Come già detto, “chioccia” è qui il femminile dell'aggettivo “chioccio”, che detto di una voce o simili la caratterizza come rauca e stridula.
Per un italiano il riferimento più o meno obbligato (come ricorda Denis Nardin) sono i versi danteschi «“Pape, Satàn! pape, Satàn! aleppe!...” / cominciò Pluto con la voce chioccia» (If, VII, 1-2)».
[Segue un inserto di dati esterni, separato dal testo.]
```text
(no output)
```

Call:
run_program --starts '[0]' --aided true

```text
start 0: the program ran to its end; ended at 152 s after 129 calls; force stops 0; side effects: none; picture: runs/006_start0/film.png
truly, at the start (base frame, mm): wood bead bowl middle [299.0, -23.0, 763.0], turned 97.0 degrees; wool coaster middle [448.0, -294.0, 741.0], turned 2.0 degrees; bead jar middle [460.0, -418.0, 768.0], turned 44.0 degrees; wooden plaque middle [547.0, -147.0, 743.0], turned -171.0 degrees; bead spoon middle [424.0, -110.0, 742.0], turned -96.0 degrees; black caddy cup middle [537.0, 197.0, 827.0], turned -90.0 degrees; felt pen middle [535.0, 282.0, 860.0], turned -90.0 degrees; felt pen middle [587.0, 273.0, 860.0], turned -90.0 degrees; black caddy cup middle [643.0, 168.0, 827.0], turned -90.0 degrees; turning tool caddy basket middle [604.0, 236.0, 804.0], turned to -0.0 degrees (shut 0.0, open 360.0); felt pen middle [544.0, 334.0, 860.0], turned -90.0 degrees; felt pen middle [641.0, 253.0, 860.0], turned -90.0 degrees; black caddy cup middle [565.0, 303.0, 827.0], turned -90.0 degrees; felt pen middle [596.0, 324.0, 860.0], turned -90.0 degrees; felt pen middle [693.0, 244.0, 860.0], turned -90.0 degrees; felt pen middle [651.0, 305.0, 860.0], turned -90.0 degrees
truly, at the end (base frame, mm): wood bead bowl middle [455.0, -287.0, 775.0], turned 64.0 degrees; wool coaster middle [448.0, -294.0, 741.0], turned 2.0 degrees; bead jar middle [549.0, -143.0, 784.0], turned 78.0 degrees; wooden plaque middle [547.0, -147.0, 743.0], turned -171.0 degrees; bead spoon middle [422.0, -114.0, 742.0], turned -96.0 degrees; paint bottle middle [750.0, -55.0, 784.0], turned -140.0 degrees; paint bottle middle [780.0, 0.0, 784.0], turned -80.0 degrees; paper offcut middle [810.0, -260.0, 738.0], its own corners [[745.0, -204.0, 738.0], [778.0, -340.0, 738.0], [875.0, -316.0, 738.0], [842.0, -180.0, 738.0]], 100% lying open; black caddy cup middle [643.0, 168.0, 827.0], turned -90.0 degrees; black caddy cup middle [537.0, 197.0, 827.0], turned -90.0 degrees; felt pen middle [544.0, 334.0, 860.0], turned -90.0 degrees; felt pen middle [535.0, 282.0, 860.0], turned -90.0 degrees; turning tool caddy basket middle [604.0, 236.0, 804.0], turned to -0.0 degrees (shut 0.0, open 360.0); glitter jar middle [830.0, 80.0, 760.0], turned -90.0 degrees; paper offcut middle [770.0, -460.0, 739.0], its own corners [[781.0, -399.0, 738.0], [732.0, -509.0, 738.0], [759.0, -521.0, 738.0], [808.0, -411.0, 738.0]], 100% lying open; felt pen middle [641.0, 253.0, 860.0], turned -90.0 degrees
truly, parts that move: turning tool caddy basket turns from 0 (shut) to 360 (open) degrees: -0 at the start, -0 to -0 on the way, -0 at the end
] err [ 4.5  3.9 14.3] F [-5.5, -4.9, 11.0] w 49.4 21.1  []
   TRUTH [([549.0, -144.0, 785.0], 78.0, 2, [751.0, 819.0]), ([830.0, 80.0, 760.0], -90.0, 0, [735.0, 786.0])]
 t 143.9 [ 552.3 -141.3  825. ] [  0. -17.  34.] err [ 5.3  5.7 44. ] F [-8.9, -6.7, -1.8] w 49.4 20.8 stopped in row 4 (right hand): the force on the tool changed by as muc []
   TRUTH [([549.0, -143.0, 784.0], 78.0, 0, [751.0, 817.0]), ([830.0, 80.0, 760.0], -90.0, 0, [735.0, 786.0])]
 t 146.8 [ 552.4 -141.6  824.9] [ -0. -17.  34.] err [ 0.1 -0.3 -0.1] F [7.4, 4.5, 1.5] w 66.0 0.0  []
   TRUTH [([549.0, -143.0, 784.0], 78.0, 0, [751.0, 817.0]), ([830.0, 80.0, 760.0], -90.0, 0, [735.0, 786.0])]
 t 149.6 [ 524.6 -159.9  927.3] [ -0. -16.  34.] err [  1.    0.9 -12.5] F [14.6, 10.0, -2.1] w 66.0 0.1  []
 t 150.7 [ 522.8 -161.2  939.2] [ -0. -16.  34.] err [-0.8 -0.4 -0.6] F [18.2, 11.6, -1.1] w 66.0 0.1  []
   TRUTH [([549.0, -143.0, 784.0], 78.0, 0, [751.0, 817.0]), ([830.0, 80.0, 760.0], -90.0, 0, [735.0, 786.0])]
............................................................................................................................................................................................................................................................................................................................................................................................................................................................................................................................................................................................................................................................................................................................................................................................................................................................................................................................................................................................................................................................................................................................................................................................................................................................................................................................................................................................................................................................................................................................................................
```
Ne commenta l'Enciclopedia Dantesca: «la voce di Pluto è chioccia, ossia “rauca”, “aspra”, “di tono rauco e cupo” (Fallani); ma c'è nell'aggettivo una sfumatura che riguarda non soltanto il suono della voce, bensì anche l'animus del personaggio cui la voce appartiene; bene quindi il Sapegno: “rauca, rabbiosa” (“stridente e rotta”, Buti); il Sapegno continua: “È una spia dello stile ‘aspro’ a cui tutta la prima parte del canto s'intona, attraverso la ricerca di rime difficili, e quindi intensamente espressive, alla luce della tecnica e della poetica medievale (-eppe, -occia, -abbia, -acca, -ipa, -iddi, ecc.)”. / Lo stile ‘aspro’ cui allude il Sapegno riappare nel secondo dei due passi in cui troviamo l'aggettivo, le rime aspre e chiocce (“idest, rigidas”, Benvenuto) di If XXXII 1, dove lo stile comico è necessario per descrivere il tristo buco, cioè il nono cerchio dell'Inferno, che ospita i traditori».
Aggiungo però che, se l'aggettivo suona tuttora un po' “comico”, oggi raramente si porta dietro i connotati di asprezza e rabbia che caratterizzano il Pluto dantesco, e “con (la) voce chioccia” è rimasta un'espressione quasi fossilizzata, con pochissime varianti come “con tono chioccio” e simili.